Wednesday, July 27, 2016

What it feels like to be a Dumb Child

“He’s the most talkative boy in class, but also really smart, and my favorite.”

It’s difficult being one of the top scorers in class, and lucky. Definitely lucky. To begin with, there’s a high chance that you have parents who really care for your brilliance in academic pursuits, while also stuffing a buffet plate of extra-curricular activities down your throat. And then, there’s the diligence with which you prepare for class tests or exams – mostly out of the fear of not making the parental Shiva open his third eye. For a top scorer, life begins with a fear of meeting expectations, first of the Mata-Pita who believe their child is an incarnation of Vishnu; and then, a few years later, expectations of everyone around, which the protagonist will disguise in the words “expectations from self”.

While this may sound supremely immodest, I have lived my share of being an “intelligent boy” over the years, mostly by accident. All my cousins were asked to be as smart as I was, when the only basis of evaluating smartness was a figure assigned to you by the Board of Secondary Education at a time when you were already bored of secondary education. The sibling would be given a hard time with multiple applications requesting emulation of the elder brother’s behavior of a susheel, adarshvaadi and ten on ten scoring individual. Teachers in school found it easy to nominate students for council positions just like people in the neighborhood found it easy to nominate me as a friend for their children’s social circles. The perks were there, of course, as was a belief in the golden rule that hard work paid off.

The hard work gradually translated to guilt when I grew up and realized that I was doing better at exams by studying on the last day, while a few of my friends put in much more effort, studying for days and still wouldn’t manage to touch a rank worthy of a discussion. The guilt would make me work a little harder, in an attempt to justify to self that I probably deserved the kind of academic “success” I had so far seemed to accidentally achieve. People would come up to me for advice and inspiration, and I would silently thank my parents for having pushed me enough through the years to help develop those mental faculties, while I doled out life advice like it was a batch of fresh, puffy bhature from the local sweet shop on a Sunday morning.

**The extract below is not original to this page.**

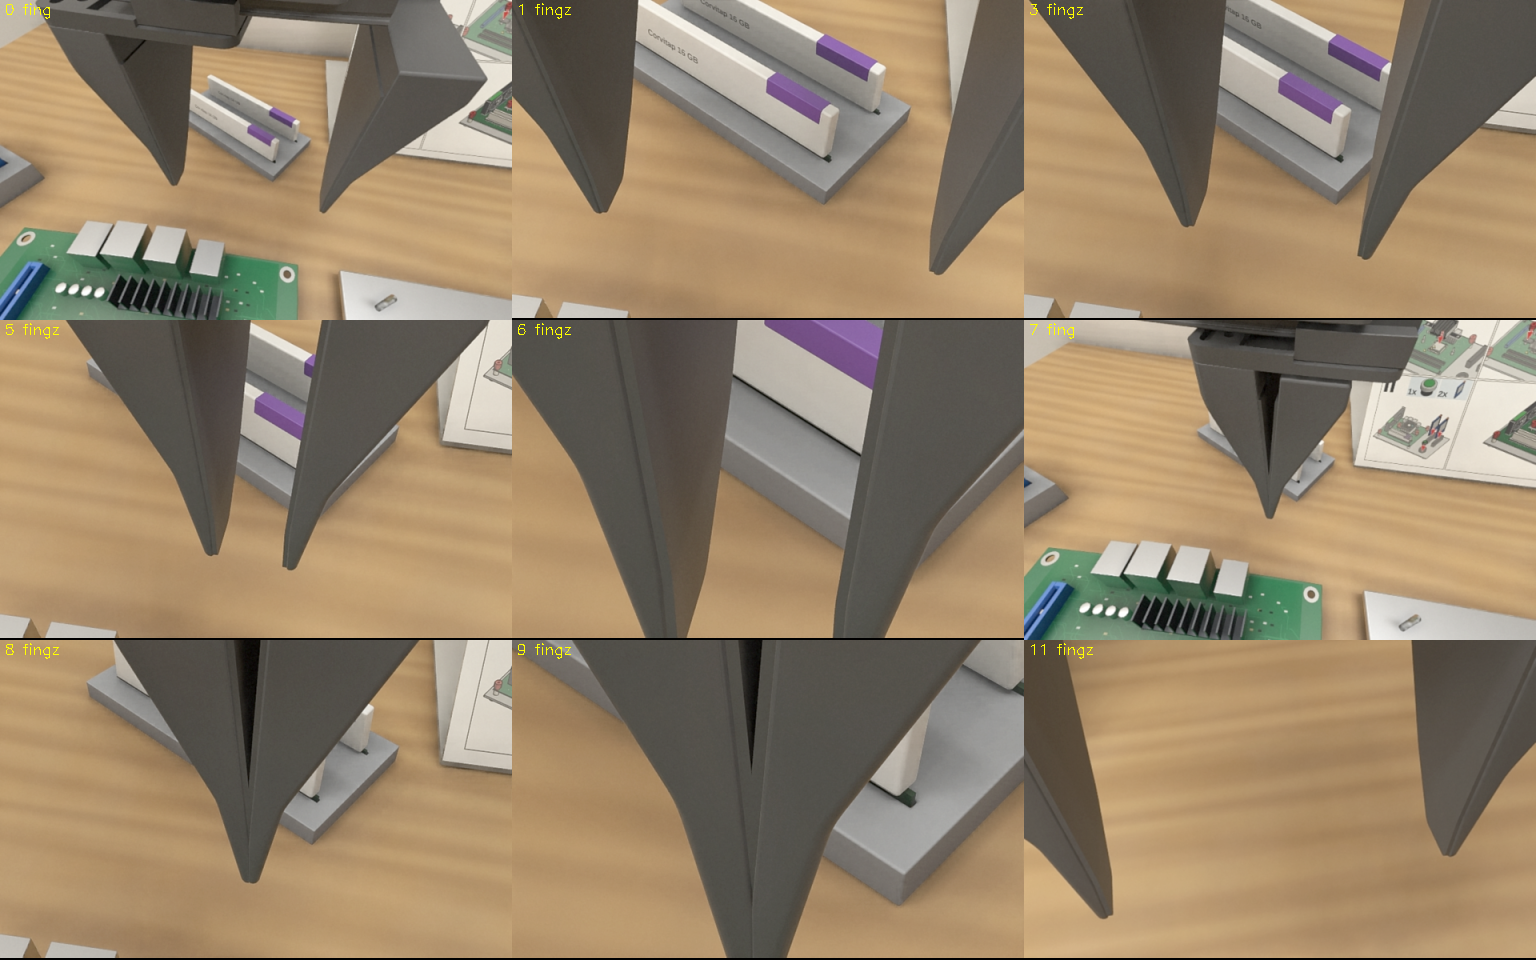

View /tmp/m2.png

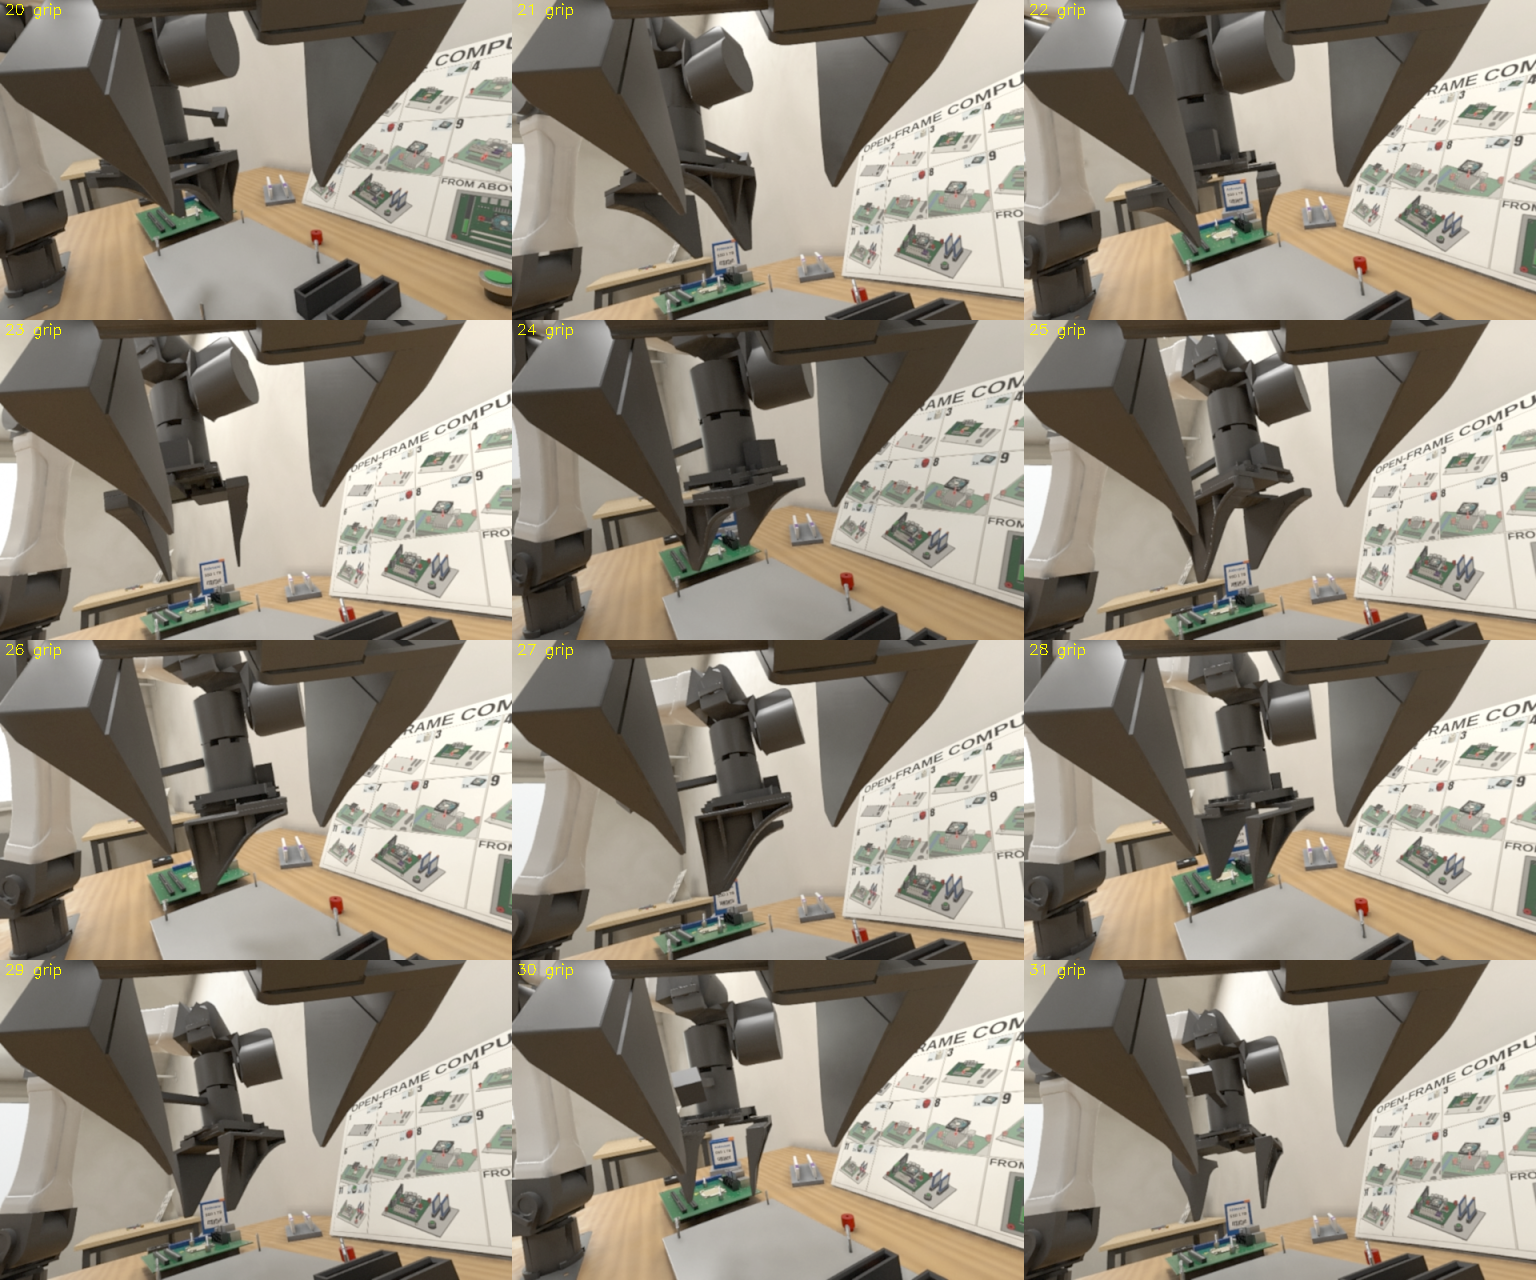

However, the academic façade aside, I would feel like an absolute fool for not having any interest in political happenings around the world, being so non-opinionated about things that seemed to matter in this age and time, sucking monkey balls at Math, and generally, being an over-emotional goofball who was far away from achieving the more important goals in life, like being “street smart”. But I would hold the blanket of academic scores closer, hoping the shroud wouldn’t fall off in a gust of wind and make everyone realize how stupid I really am, and so undeserving of all the things that so happened. The impostor syndrome, clearly, is not a gender specific disorder.

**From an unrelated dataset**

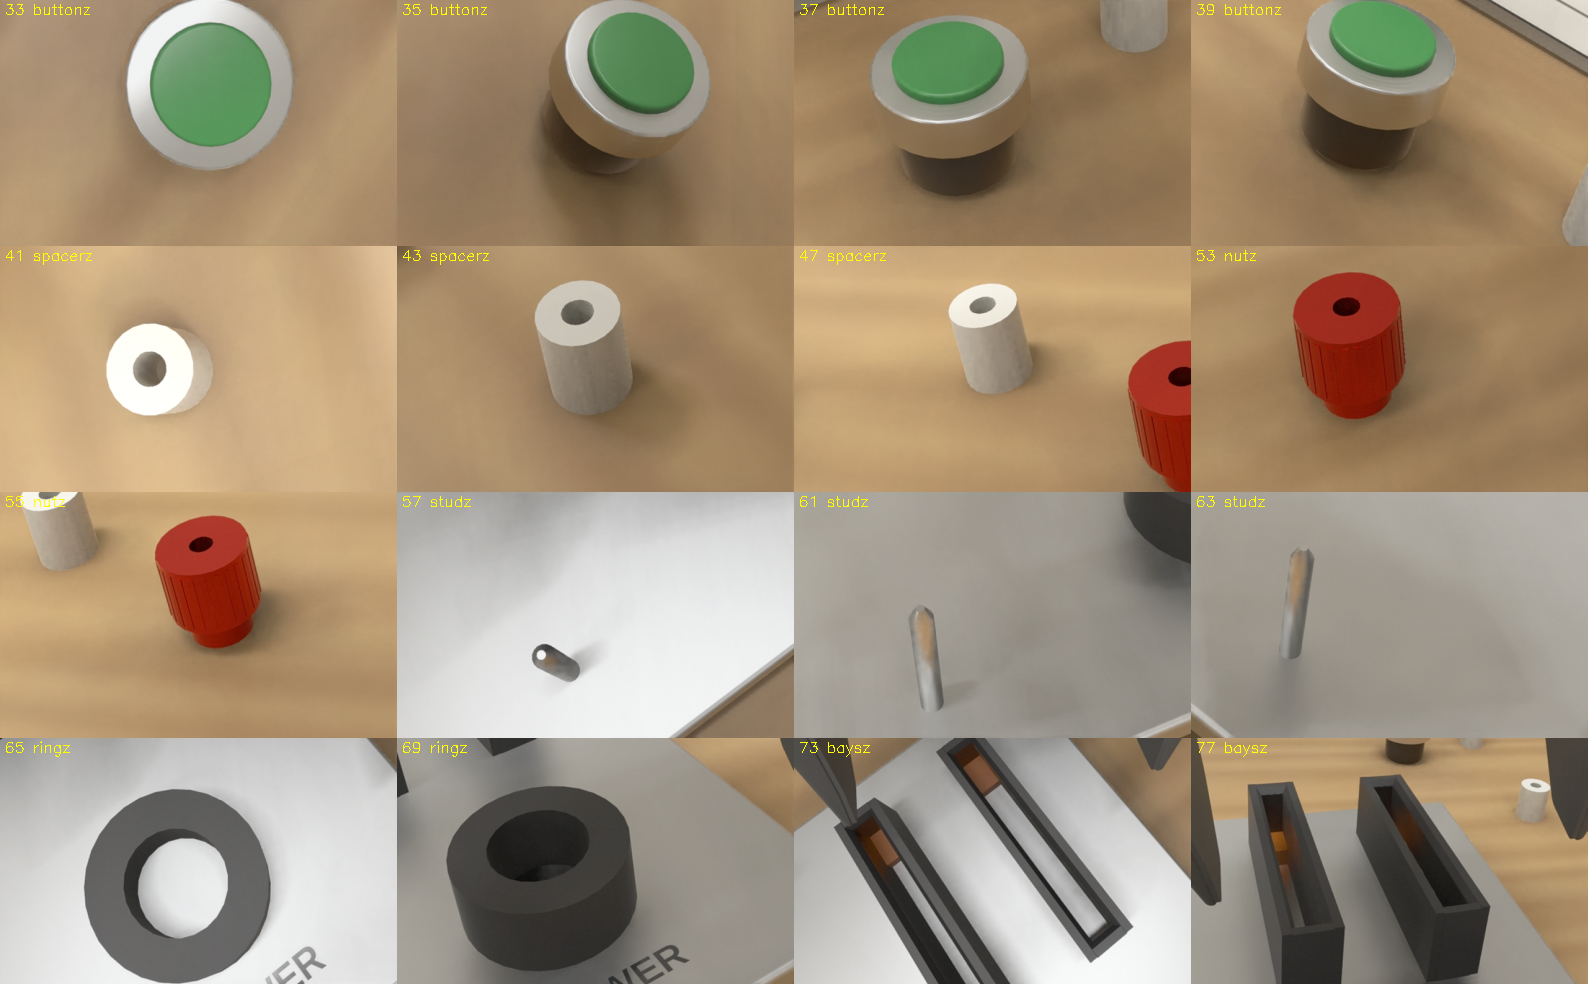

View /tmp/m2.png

Circa 2016 brought with itself an opportunity to spend a year with some of the country’s best brains at one of India’s top B-schools, also known as a parallel universe so confined in these few self-sustaining acres that the world has literally been crushed to a patch of land that I temporarily call home. With the rigorous curriculum, I feel literally cut off from life outside of this campus, while ironically gaining wider perspective about global business in such confinement.

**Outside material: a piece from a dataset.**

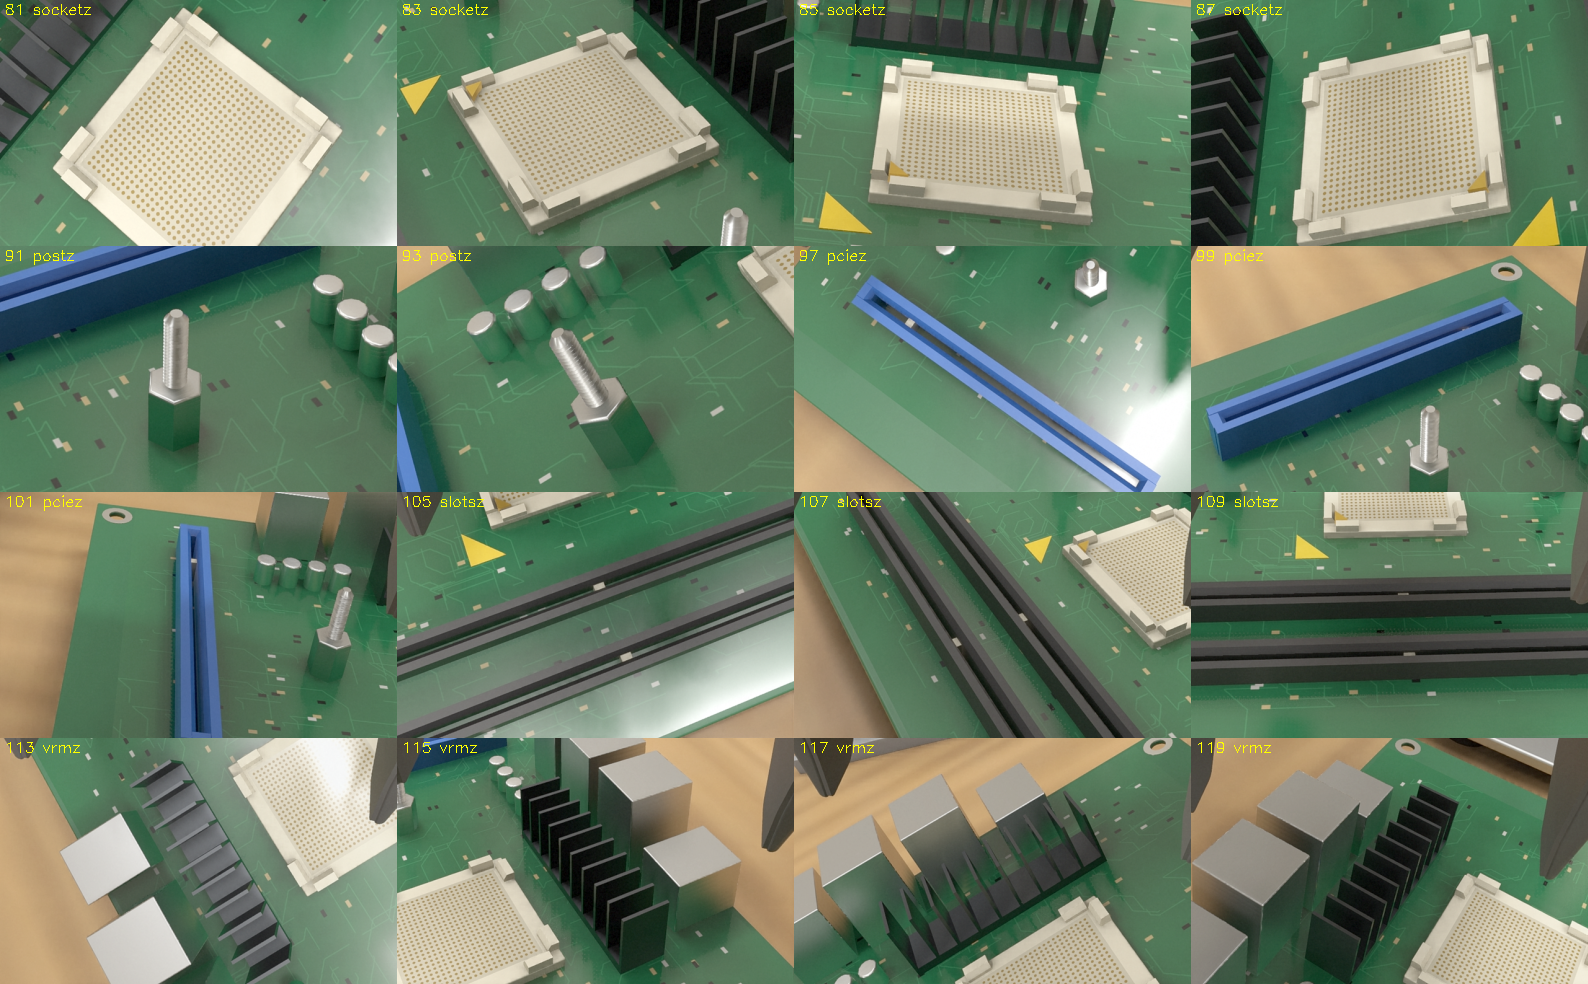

As one accidental entry among a group of deserving peers, I now find myself scrounging for an opportunity to excel, while the others sprint through academic rigor and performance with such elan. The shroud finally slips and in all honesty, I feel more than judged on a number of occasions.

I constantly seem to live in the anxiety of people judging me on my academic grades, and disregarding all value that any other skill could bring. Even though I know people have better channels to invest their leisure thoughts in, it makes me wonder if this anxiety is what every child goes through who feels he is unable to meet their parents’ expectations of academic outperformance.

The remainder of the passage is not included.